Durant l’été 2008, Mons a perdu des joueurs qui alliaient pêle-mêle : talent, efficacité, personnalité, leadership. Les départs de Benjamin Nicaise, Wilfried Dalmat, Adriano Duarte, François Zoko et Daré Nibombé, c’était une méchante saignée. Premier constat, avant même le début du championnat : les transferts étaient surtout de sages moutons. Exceptions : David Fleurival, Cédric Collet et Mounir Diane. Mais il leur a fallu du temps pour s’imposer dans l’équipe, donc pour être pris au sérieux et écoutés.

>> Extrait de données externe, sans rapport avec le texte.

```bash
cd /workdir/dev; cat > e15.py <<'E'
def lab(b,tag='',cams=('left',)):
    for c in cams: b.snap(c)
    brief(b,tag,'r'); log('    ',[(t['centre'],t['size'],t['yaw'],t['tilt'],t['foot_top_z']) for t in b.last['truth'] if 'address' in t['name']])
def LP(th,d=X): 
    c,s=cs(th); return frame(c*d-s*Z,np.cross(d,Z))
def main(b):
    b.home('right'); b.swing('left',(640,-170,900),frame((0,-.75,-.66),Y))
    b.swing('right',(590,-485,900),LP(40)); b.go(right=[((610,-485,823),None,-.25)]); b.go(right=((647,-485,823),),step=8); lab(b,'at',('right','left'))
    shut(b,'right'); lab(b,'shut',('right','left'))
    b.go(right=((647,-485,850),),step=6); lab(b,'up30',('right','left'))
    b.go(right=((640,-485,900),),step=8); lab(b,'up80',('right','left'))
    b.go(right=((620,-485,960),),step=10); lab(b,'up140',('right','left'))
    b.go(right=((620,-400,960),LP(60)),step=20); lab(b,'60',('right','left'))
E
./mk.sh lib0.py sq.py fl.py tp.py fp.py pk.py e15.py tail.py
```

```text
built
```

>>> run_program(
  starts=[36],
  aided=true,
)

Le  » tirage  » du vestiaire vers le haut reposait sur les épaules de Mohamed Dahmane et Frédéric Herpoel. Dahmane a assumé, il a joué son rôle de grande gueule – avec les étincelles que cela suppose. Mais il est parti en janvier. Herpoel, lui, a vite eu du mal à cacher qu’il se sentait démobilisé. Il a rendu son brassard en cours de saison : un symbole. Mais il a aussi cherché à quitter le club. Alain Lommers, directeur :  » En décembre, il est venu me trouver. Il m’a demandé combien on lui donnait s’il partait. Le monde à l’envers. Je lui ai répondu que s’il ne se sentait plus concerné, il devait casser lui-même son contrat. Il était hors de question de lui verser de l’argent.  »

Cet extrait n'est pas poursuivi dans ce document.